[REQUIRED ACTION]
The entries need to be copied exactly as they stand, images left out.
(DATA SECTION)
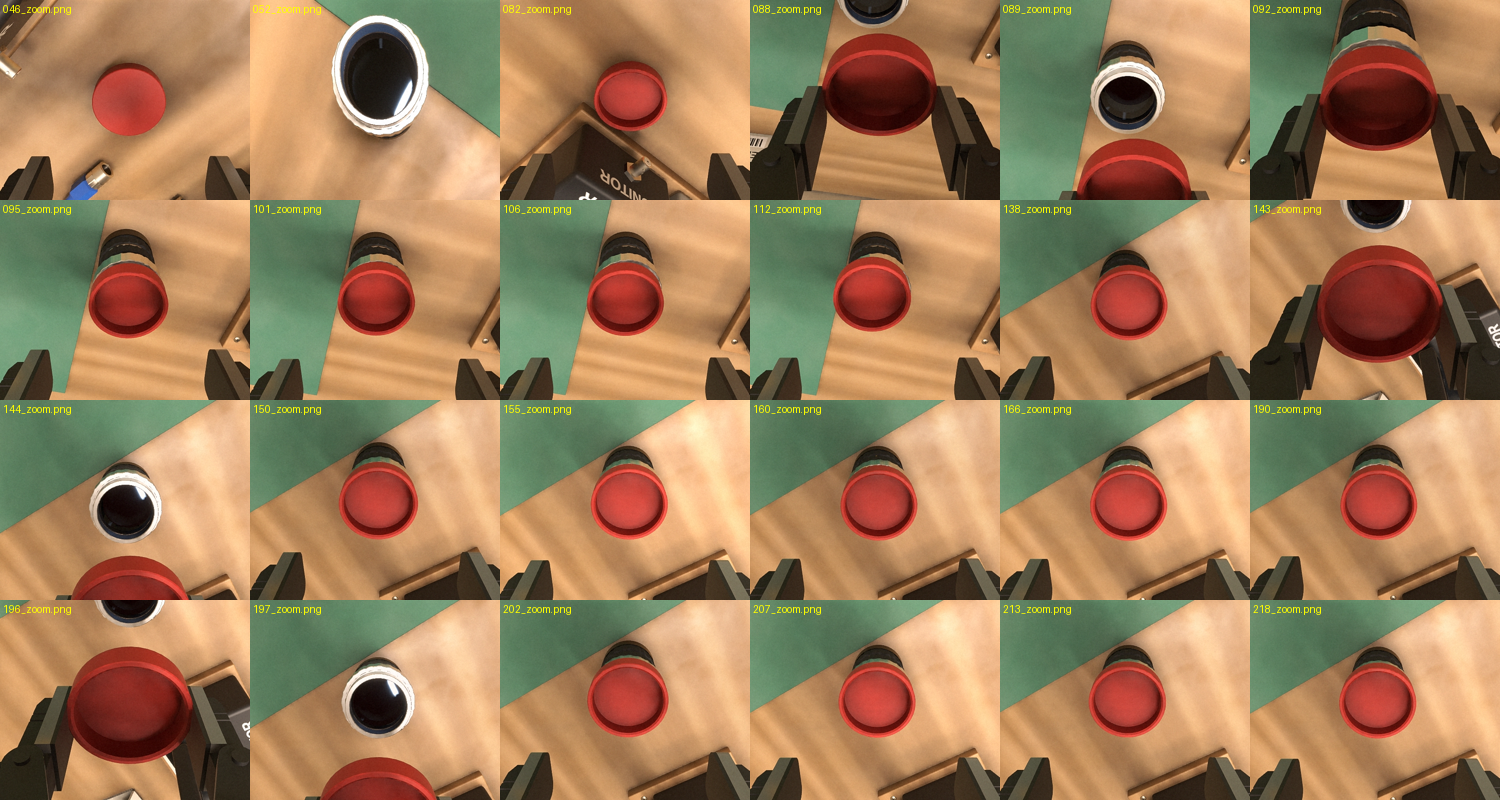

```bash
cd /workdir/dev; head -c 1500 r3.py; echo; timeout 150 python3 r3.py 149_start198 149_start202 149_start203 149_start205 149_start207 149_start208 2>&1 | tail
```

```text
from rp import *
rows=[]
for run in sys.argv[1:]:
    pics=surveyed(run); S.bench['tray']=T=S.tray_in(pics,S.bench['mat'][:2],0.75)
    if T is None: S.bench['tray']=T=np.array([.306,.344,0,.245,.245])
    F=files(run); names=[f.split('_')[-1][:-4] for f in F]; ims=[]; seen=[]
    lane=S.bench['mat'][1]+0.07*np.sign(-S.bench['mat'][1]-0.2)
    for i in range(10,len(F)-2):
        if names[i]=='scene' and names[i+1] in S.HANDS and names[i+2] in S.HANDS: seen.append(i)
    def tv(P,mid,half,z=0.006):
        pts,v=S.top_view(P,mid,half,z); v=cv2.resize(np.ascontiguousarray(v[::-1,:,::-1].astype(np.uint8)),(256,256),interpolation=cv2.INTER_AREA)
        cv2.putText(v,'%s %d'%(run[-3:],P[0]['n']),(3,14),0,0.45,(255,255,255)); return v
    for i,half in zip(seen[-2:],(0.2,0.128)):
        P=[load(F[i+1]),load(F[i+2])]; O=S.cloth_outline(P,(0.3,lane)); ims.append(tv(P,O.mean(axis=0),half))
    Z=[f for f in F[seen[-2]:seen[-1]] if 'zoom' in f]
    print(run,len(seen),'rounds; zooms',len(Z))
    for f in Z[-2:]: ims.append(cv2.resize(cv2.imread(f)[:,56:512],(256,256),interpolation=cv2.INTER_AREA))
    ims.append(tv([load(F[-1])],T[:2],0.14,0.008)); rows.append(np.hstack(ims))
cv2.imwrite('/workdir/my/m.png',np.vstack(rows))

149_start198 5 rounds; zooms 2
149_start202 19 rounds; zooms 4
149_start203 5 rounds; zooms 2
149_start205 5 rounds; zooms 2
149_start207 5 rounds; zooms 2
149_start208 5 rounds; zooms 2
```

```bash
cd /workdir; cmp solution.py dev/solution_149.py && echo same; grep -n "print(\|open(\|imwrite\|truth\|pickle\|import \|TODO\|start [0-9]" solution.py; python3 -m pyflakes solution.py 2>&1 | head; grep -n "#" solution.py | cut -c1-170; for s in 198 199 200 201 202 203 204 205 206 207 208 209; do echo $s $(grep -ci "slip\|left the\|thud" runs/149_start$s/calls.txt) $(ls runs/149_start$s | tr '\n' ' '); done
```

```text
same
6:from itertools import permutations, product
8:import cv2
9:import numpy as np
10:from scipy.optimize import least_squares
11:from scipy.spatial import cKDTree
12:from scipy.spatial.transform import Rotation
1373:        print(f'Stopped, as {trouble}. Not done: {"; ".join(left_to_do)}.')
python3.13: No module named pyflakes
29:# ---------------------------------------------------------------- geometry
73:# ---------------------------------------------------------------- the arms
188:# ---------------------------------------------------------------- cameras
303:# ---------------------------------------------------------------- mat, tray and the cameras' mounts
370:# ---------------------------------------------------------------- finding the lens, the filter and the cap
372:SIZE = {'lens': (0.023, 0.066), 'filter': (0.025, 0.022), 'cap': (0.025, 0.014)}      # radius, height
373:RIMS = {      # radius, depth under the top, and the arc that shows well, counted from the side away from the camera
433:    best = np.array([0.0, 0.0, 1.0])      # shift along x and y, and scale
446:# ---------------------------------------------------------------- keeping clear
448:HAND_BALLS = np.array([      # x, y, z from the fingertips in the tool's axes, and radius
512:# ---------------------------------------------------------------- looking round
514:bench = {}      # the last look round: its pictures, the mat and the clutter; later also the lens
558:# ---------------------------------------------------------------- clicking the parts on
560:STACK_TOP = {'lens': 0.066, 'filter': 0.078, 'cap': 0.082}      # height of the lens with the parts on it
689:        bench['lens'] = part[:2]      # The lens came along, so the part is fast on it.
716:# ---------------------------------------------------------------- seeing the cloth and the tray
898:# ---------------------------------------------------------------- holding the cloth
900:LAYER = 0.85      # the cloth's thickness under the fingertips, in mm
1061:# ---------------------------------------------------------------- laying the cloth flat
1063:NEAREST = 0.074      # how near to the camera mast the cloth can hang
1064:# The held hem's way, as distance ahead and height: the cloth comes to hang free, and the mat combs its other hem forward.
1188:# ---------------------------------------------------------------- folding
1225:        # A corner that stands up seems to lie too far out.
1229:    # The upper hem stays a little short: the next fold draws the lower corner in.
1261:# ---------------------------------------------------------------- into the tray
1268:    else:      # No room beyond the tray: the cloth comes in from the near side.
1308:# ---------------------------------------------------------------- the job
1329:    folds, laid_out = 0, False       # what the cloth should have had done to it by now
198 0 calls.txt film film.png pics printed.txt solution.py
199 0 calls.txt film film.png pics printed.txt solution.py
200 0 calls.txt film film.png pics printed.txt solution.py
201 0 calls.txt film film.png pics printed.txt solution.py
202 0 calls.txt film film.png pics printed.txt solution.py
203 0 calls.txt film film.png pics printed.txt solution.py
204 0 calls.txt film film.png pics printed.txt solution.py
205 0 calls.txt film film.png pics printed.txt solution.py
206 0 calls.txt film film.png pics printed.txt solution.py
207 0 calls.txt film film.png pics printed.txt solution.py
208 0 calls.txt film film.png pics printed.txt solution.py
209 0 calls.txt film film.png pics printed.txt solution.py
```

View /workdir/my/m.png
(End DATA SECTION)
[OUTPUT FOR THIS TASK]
```bash
cd /workdir/dev; head -c 1500 r3.py; echo; timeout 150 python3 r3.py 149_start198 149_start202 149_start203 149_start205 149_start207 149_start208 2>&1 | tail
```

```text
from rp import *
rows=[]
for run in sys.argv[1:]:
    pics=surveyed(run); S.bench['tray']=T=S.tray_in(pics,S.bench['mat'][:2],0.75)
    if T is None: S.bench['tray']=T=np.array([.306,.344,0,.245,.245])
    F=files(run); names=[f.split('_')[-1][:-4] for f in F]; ims=[]; seen=[]
    lane=S.bench['mat'][1]+0.07*np.sign(-S.bench['mat'][1]-0.2)
    for i in range(10,len(F)-2):
        if names[i]=='scene' and names[i+1] in S.HANDS and names[i+2] in S.HANDS: seen.append(i)
    def tv(P,mid,half,z=0.006):
        pts,v=S.top_view(P,mid,half,z); v=cv2.resize(np.ascontiguousarray(v[::-1,:,::-1].astype(np.uint8)),(256,256),interpolation=cv2.INTER_AREA)
        cv2.putText(v,'%s %d'%(run[-3:],P[0]['n']),(3,14),0,0.45,(255,255,255)); return v
    for i,half in zip(seen[-2:],(0.2,0.128)):
        P=[load(F[i+1]),load(F[i+2])]; O=S.cloth_outline(P,(0.3,lane)); ims.append(tv(P,O.mean(axis=0),half))
    Z=[f for f in F[seen[-2]:seen[-1]] if 'zoom' in f]
    print(run,len(seen),'rounds; zooms',len(Z))
    for f in Z[-2:]: ims.append(cv2.resize(cv2.imread(f)[:,56:512],(256,256),interpolation=cv2.INTER_AREA))
    ims.append(tv([load(F[-1])],T[:2],0.14,0.008)); rows.append(np.hstack(ims))
cv2.imwrite('/workdir/my/m.png',np.vstack(rows))

149_start198 5 rounds; zooms 2
149_start202 19 rounds; zooms 4
149_start203 5 rounds; zooms 2
149_start205 5 rounds; zooms 2
149_start207 5 rounds; zooms 2
149_start208 5 rounds; zooms 2
```

```bash
cd /workdir; cmp solution.py dev/solution_149.py && echo same; grep -n "print(\|open(\|imwrite\|truth\|pickle\|import \|TODO\|start [0-9]" solution.py; python3 -m pyflakes solution.py 2>&1 | head; grep -n "#" solution.py | cut -c1-170; for s in 198 199 200 201 202 203 204 205 206 207 208 209; do echo $s $(grep -ci "slip\|left the\|thud" runs/149_start$s/calls.txt) $(ls runs/149_start$s | tr '\n' ' '); done
```

```text
same
6:from itertools import permutations, product
8:import cv2
9:import numpy as np
10:from scipy.optimize import least_squares
11:from scipy.spatial import cKDTree
12:from scipy.spatial.transform import Rotation
1373:        print(f'Stopped, as {trouble}. Not done: {"; ".join(left_to_do)}.')
python3.13: No module named pyflakes
29:# ---------------------------------------------------------------- geometry
73:# ---------------------------------------------------------------- the arms
188:# ---------------------------------------------------------------- cameras
303:# ---------------------------------------------------------------- mat, tray and the cameras' mounts
370:# ---------------------------------------------------------------- finding the lens, the filter and the cap
372:SIZE = {'lens': (0.023, 0.066), 'filter': (0.025, 0.022), 'cap': (0.025, 0.014)}      # radius, height
373:RIMS = {      # radius, depth under the top, and the arc that shows well, counted from the side away from the camera
433:    best = np.array([0.0, 0.0, 1.0])      # shift along x and y, and scale
446:# ---------------------------------------------------------------- keeping clear
448:HAND_BALLS = np.array([      # x, y, z from the fingertips in the tool's axes, and radius
512:# ---------------------------------------------------------------- looking round
514:bench = {}      # the last look round: its pictures, the mat and the clutter; later also the lens
558:# ---------------------------------------------------------------- clicking the parts on
560:STACK_TOP = {'lens': 0.066, 'filter': 0.078, 'cap': 0.082}      # height of the lens with the parts on it
689:        bench['lens'] = part[:2]      # The lens came along, so the part is fast on it.
716:# ---------------------------------------------------------------- seeing the cloth and the tray
898:# ---------------------------------------------------------------- holding the cloth
900:LAYER = 0.85      # the cloth's thickness under the fingertips, in mm
1061:# ---------------------------------------------------------------- laying the cloth flat
1063:NEAREST = 0.074      # how near to the camera mast the cloth can hang
1064:# The held hem's way, as distance ahead and height: the cloth comes to hang free, and the mat combs its other hem forward.
1188:# ---------------------------------------------------------------- folding
1225:        # A corner that stands up seems to lie too far out.
1229:    # The upper hem stays a little short: the next fold draws the lower corner in.
1261:# ---------------------------------------------------------------- into the tray
1268:    else:      # No room beyond the tray: the cloth comes in from the near side.
1308:# ---------------------------------------------------------------- the job
1329:    folds, laid_out = 0, False       # what the cloth should have had done to it by now
198 0 calls.txt film film.png pics printed.txt solution.py
199 0 calls.txt film film.png pics printed.txt solution.py
200 0 calls.txt film film.png pics printed.txt solution.py
201 0 calls.txt film film.png pics printed.txt solution.py
202 0 calls.txt film film.png pics printed.txt solution.py
203 0 calls.txt film film.png pics printed.txt solution.py
204 0 calls.txt film film.png pics printed.txt solution.py
205 0 calls.txt film film.png pics printed.txt solution.py
206 0 calls.txt film film.png pics printed.txt solution.py
207 0 calls.txt film film.png pics printed.txt solution.py
208 0 calls.txt film film.png pics printed.txt solution.py
209 0 calls.txt film film.png pics printed.txt solution.py
```

View /workdir/my/m.png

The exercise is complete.